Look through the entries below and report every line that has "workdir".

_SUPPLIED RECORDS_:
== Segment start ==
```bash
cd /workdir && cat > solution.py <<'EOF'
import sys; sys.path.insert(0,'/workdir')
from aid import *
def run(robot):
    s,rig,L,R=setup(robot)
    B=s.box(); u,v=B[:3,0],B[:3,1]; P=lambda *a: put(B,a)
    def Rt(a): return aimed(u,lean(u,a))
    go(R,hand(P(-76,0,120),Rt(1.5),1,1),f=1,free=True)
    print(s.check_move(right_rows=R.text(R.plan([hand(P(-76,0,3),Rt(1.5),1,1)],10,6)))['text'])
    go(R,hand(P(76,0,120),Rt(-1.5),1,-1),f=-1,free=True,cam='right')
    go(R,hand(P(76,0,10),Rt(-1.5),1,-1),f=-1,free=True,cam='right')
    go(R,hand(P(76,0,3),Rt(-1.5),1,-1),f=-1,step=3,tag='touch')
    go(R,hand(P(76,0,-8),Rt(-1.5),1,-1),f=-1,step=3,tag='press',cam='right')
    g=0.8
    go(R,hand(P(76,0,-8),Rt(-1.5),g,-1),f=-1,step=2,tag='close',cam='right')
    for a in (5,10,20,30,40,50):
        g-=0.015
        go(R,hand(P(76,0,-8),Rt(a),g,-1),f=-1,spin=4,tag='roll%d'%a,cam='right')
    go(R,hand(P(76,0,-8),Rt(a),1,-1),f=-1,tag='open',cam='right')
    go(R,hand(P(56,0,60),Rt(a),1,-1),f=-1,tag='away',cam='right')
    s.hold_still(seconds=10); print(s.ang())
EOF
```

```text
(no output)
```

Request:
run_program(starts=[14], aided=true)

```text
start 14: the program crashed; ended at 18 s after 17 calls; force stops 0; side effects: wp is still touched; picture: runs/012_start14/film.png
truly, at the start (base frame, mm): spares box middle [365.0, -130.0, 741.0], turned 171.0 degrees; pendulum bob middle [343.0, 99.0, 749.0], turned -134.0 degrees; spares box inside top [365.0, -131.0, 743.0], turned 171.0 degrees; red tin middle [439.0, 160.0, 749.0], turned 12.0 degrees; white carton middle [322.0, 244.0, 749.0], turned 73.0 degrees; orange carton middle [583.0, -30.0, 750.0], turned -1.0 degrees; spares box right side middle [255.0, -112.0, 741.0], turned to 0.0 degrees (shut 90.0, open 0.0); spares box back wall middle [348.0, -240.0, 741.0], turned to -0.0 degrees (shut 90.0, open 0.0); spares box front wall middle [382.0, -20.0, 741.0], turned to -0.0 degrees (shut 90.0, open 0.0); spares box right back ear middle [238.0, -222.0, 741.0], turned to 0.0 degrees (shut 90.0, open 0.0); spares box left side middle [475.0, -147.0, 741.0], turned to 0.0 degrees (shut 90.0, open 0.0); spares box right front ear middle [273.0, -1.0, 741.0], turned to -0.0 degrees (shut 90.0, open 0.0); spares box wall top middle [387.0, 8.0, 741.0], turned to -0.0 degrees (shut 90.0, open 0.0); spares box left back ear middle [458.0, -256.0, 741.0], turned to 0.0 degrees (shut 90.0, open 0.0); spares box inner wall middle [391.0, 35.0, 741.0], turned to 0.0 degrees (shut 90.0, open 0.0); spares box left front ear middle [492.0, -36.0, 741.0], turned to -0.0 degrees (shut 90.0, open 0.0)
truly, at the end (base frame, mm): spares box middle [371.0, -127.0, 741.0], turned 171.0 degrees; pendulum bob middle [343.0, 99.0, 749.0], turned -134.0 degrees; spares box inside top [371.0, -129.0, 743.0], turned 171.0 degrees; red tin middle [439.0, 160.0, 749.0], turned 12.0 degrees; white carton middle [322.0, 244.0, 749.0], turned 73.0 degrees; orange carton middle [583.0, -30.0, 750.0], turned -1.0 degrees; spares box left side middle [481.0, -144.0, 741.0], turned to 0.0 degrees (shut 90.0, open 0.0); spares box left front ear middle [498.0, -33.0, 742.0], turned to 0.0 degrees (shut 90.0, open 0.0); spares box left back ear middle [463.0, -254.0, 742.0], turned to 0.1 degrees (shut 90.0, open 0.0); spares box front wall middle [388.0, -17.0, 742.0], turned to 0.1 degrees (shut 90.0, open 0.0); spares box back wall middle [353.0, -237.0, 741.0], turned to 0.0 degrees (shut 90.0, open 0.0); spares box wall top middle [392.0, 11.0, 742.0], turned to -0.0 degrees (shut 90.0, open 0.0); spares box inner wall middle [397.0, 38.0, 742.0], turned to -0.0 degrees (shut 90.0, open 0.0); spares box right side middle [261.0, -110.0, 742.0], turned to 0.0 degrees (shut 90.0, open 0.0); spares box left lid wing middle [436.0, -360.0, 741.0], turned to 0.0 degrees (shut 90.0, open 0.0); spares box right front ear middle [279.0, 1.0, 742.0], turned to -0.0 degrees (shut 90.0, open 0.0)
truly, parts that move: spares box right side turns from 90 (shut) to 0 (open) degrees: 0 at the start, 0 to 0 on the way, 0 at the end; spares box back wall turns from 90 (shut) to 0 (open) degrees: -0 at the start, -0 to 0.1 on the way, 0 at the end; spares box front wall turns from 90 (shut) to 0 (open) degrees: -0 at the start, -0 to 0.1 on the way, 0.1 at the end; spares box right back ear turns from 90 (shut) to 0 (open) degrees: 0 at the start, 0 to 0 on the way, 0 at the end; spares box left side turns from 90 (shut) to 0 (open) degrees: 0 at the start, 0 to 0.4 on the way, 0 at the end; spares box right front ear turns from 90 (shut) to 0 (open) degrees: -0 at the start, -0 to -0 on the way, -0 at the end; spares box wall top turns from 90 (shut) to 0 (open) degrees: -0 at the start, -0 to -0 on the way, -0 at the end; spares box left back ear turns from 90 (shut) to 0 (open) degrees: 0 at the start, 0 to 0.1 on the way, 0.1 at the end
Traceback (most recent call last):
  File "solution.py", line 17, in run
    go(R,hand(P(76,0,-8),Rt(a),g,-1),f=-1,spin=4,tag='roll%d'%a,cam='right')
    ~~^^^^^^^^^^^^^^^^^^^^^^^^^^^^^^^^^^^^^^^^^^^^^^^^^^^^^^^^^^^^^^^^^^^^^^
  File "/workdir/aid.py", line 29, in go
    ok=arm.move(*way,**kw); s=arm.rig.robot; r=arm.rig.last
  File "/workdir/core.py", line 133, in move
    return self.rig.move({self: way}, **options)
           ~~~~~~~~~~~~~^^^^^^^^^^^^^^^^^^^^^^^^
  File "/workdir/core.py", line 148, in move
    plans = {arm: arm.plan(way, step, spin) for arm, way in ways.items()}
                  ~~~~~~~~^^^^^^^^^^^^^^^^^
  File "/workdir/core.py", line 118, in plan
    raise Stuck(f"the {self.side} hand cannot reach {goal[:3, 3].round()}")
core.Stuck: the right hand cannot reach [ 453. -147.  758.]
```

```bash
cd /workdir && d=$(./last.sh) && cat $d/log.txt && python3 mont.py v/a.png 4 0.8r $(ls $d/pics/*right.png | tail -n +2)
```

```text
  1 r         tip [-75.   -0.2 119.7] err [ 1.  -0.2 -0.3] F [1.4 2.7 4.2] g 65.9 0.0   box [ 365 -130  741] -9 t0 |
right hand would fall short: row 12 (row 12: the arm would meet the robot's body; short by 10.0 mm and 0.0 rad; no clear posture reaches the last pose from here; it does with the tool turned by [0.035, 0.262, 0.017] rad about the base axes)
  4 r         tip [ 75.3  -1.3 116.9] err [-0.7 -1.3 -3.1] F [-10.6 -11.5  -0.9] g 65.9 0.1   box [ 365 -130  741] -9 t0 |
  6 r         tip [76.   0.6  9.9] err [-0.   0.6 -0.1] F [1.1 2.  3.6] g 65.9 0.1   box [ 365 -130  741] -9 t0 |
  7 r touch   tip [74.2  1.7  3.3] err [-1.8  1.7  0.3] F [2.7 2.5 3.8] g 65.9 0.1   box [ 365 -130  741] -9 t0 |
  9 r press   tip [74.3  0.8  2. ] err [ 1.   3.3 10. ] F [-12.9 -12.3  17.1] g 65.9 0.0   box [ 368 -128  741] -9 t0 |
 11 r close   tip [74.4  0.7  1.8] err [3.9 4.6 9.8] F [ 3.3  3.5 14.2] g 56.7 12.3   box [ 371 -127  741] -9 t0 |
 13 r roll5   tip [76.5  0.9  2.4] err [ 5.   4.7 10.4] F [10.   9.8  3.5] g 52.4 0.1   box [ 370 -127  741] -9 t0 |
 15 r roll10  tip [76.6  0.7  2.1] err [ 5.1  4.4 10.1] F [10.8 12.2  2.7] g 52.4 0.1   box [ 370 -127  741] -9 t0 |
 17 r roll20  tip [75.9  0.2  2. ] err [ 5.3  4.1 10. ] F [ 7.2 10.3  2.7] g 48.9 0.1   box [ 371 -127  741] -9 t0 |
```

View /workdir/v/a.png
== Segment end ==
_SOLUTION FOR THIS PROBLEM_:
cd /workdir && cat > solution.py <<'EOF'
import sys; sys.path.insert(0,'/workdir')
  File "/workdir/aid.py", line 29, in go
  File "/workdir/core.py", line 133, in move
  File "/workdir/core.py", line 148, in move
  File "/workdir/core.py", line 118, in plan
cd /workdir && d=$(./last.sh) && cat $d/log.txt && python3 mont.py v/a.png 4 0.8r $(ls $d/pics/*right.png | tail -n +2)
View /workdir/v/a.png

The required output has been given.